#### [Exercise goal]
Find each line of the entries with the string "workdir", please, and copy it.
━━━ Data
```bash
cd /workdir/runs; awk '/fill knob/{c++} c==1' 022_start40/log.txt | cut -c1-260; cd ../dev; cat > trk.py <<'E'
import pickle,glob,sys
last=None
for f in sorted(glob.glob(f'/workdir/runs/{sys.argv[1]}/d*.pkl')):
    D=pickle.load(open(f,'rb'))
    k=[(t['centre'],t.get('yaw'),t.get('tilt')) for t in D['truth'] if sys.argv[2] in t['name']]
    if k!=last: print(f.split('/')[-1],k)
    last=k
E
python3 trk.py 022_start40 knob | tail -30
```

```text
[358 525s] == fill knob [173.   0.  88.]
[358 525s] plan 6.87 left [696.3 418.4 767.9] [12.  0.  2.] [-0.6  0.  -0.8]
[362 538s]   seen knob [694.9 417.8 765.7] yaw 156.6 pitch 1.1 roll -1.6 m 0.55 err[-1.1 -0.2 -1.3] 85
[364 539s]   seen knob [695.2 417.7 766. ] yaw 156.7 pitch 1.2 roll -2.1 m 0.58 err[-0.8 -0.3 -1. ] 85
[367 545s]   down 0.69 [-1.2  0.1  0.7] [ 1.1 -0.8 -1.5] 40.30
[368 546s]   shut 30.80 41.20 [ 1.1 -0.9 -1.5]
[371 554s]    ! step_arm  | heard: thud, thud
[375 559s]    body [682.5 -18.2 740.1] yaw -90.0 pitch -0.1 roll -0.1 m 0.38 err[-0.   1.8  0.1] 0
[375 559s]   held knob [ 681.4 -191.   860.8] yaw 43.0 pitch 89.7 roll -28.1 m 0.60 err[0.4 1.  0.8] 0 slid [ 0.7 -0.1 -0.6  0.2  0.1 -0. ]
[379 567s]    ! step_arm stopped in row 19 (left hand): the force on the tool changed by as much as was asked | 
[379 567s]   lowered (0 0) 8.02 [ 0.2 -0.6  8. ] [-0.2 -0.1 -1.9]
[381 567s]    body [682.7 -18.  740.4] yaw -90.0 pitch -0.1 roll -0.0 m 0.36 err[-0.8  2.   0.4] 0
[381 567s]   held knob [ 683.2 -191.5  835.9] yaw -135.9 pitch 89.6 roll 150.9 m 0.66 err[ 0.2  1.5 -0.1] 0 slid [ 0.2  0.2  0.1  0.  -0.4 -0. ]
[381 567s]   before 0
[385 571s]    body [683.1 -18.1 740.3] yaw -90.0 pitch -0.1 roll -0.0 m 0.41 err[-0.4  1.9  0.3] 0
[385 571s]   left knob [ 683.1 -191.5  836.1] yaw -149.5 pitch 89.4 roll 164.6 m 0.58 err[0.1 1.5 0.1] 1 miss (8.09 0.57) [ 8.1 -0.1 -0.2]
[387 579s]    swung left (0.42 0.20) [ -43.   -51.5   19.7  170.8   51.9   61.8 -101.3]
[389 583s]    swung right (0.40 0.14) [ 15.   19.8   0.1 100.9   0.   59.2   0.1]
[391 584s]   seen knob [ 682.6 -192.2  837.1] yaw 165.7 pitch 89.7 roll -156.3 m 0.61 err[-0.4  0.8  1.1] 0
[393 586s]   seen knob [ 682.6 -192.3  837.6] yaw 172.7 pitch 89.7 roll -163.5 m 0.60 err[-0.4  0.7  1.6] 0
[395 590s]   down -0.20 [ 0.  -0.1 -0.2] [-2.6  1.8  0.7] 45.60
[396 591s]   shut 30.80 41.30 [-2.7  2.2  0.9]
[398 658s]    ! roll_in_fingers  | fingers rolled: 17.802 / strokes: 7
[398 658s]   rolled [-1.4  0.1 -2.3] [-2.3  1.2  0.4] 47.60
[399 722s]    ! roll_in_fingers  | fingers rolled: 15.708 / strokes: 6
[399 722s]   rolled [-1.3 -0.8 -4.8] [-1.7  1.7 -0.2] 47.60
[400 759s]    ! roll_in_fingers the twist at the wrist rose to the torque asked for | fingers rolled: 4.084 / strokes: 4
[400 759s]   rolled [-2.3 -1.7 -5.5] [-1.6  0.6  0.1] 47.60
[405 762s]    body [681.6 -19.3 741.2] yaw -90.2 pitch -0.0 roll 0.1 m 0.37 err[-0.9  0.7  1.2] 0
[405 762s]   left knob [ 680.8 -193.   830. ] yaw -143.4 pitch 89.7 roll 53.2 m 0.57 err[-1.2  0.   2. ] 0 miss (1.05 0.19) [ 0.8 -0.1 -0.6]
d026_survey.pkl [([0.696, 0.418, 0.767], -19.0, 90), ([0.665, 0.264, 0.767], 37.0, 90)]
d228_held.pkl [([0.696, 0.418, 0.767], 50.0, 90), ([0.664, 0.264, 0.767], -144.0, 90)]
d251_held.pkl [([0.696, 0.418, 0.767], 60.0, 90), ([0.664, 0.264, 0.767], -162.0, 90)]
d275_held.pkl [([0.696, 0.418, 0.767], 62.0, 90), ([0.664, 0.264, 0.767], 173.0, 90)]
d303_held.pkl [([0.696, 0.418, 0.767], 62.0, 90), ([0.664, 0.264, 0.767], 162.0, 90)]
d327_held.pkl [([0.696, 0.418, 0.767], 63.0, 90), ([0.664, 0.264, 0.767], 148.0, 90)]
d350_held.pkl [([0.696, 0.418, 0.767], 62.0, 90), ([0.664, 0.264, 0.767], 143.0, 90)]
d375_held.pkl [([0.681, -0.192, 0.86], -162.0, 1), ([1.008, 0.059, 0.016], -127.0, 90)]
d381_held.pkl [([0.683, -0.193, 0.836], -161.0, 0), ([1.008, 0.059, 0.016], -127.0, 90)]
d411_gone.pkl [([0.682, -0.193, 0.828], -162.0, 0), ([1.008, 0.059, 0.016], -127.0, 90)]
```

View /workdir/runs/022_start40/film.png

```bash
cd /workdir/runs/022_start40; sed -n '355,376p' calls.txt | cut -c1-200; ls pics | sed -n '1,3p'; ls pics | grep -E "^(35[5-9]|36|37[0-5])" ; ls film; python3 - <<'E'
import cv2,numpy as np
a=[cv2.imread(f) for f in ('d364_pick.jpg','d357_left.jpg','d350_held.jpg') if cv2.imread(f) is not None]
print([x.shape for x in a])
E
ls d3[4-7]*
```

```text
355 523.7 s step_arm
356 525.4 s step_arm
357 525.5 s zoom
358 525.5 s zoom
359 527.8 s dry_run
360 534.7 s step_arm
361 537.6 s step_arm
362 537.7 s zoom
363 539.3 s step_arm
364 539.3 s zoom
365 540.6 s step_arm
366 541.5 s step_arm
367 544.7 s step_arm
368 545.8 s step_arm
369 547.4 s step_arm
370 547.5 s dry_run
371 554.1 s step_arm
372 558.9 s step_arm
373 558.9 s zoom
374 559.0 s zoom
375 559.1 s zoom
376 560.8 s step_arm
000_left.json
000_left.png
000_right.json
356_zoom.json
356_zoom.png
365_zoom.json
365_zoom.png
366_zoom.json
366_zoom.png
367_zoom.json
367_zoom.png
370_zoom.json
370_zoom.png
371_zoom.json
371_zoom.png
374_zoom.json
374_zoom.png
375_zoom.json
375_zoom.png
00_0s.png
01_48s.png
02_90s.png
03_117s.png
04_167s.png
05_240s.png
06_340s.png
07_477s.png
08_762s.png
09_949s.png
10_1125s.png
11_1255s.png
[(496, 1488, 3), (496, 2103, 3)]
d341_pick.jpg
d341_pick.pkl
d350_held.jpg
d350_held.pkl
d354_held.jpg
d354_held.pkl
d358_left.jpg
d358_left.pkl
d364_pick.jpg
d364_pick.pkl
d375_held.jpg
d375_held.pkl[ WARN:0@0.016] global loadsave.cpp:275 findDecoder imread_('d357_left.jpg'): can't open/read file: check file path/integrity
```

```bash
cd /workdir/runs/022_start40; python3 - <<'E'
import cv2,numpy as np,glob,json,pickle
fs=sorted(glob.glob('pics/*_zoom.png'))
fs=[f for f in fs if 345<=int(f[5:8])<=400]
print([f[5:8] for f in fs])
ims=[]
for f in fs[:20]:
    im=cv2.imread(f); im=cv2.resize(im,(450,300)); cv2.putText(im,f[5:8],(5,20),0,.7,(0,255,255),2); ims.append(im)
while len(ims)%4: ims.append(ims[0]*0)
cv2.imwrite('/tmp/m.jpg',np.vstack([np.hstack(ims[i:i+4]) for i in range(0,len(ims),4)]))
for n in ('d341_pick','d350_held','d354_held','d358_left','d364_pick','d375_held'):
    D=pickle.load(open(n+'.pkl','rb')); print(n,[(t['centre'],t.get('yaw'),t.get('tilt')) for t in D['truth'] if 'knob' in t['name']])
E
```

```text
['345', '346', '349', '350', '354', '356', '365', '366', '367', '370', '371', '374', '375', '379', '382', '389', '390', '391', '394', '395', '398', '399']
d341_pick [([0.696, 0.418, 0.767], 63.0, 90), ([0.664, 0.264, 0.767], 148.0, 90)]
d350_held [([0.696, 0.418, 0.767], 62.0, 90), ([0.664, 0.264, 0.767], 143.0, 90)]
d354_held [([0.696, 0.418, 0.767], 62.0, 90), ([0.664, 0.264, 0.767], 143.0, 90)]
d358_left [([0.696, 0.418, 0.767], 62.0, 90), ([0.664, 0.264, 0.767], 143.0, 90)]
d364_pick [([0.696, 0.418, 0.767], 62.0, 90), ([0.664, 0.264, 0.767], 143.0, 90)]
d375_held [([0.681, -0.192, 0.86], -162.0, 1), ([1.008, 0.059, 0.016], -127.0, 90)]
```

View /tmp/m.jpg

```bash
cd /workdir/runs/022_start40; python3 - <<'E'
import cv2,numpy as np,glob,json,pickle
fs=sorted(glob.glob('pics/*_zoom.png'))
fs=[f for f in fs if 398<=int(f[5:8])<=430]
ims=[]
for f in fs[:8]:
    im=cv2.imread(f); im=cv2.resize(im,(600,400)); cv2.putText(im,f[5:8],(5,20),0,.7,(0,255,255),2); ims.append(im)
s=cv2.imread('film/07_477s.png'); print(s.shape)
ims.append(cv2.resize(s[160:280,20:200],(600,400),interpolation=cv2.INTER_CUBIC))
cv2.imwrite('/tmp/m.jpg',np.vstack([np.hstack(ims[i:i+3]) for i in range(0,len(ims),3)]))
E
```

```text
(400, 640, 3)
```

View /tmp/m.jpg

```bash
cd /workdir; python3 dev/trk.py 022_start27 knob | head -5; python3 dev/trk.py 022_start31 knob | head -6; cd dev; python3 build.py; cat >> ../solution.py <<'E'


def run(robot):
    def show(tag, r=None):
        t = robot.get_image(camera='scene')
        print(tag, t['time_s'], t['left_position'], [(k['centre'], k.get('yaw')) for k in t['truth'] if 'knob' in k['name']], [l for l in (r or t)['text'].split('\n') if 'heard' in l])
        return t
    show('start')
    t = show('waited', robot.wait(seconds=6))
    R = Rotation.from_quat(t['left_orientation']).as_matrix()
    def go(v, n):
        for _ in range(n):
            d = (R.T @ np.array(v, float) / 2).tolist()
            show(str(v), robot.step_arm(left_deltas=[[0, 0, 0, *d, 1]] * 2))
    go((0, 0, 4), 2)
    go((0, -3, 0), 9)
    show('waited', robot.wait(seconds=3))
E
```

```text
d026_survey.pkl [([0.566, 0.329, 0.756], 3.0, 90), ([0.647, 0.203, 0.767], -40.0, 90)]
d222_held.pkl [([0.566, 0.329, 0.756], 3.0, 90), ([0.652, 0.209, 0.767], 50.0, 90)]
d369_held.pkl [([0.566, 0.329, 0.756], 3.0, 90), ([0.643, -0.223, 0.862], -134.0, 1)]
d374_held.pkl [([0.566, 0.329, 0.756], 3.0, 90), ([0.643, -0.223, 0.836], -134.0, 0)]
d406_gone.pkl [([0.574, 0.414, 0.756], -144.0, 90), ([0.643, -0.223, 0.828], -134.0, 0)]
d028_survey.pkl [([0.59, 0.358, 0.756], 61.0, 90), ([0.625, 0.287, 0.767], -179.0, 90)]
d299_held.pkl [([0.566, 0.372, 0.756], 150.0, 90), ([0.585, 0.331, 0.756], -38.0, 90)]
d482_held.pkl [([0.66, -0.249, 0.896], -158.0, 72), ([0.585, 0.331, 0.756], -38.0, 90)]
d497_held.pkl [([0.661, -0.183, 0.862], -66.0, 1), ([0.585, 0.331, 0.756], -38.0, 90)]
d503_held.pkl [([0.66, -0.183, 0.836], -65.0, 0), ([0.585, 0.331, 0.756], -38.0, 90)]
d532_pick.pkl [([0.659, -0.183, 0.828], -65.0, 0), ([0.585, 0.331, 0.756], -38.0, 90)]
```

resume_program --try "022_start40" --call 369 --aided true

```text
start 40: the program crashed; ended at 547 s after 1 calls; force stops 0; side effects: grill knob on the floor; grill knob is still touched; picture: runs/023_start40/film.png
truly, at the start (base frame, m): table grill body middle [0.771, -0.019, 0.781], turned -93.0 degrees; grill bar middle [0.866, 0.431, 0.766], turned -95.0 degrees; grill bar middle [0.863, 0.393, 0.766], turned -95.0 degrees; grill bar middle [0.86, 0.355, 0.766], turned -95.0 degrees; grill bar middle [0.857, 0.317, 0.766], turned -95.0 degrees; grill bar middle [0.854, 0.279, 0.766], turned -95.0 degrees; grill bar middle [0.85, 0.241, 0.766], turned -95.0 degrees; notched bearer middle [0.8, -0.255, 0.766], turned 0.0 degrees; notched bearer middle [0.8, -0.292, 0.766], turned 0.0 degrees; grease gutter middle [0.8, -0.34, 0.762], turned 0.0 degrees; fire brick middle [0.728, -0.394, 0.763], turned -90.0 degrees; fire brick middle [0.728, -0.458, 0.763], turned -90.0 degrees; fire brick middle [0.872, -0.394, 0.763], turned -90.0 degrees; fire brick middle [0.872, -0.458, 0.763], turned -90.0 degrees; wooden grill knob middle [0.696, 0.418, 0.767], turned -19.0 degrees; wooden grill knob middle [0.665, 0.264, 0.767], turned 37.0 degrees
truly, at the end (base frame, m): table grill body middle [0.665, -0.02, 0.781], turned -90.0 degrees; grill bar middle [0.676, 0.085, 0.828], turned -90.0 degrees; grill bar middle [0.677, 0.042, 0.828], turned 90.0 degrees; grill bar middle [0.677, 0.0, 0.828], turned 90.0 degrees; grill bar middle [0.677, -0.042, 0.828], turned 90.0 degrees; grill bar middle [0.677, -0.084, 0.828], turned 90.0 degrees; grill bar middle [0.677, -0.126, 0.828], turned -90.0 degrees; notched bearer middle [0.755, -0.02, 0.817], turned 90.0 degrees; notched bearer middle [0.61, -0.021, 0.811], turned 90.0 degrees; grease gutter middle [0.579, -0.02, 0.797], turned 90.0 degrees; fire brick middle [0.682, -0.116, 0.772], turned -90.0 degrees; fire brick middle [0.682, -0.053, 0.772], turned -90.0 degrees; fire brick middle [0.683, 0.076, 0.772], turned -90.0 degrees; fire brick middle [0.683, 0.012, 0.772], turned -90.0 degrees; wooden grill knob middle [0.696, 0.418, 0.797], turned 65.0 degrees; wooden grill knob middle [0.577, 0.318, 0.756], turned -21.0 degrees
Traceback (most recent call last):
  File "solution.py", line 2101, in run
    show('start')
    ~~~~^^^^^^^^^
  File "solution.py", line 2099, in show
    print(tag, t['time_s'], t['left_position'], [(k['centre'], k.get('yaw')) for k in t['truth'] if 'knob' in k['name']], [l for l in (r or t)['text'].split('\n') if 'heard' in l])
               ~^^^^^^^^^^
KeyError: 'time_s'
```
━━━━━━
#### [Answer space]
cd /workdir/runs; awk '/fill knob/{c++} c==1' 022_start40/log.txt | cut -c1-260; cd ../dev; cat > trk.py <<'E'
for f in sorted(glob.glob(f'/workdir/runs/{sys.argv[1]}/d*.pkl')):
View /workdir/runs/022_start40/film.png
cd /workdir/runs/022_start40; sed -n '355,376p' calls.txt | cut -c1-200; ls pics | sed -n '1,3p'; ls pics | grep -E "^(35[5-9]|36|37[0-5])" ; ls film; python3 - <<'E'
cd /workdir/runs/022_start40; python3 - <<'E'
cd /workdir/runs/022_start40; python3 - <<'E'
cd /workdir; python3 dev/trk.py 022_start27 knob | head -5; python3 dev/trk.py 022_start31 knob | head -6; cd dev; python3 build.py; cat >> ../solution.py <<'E'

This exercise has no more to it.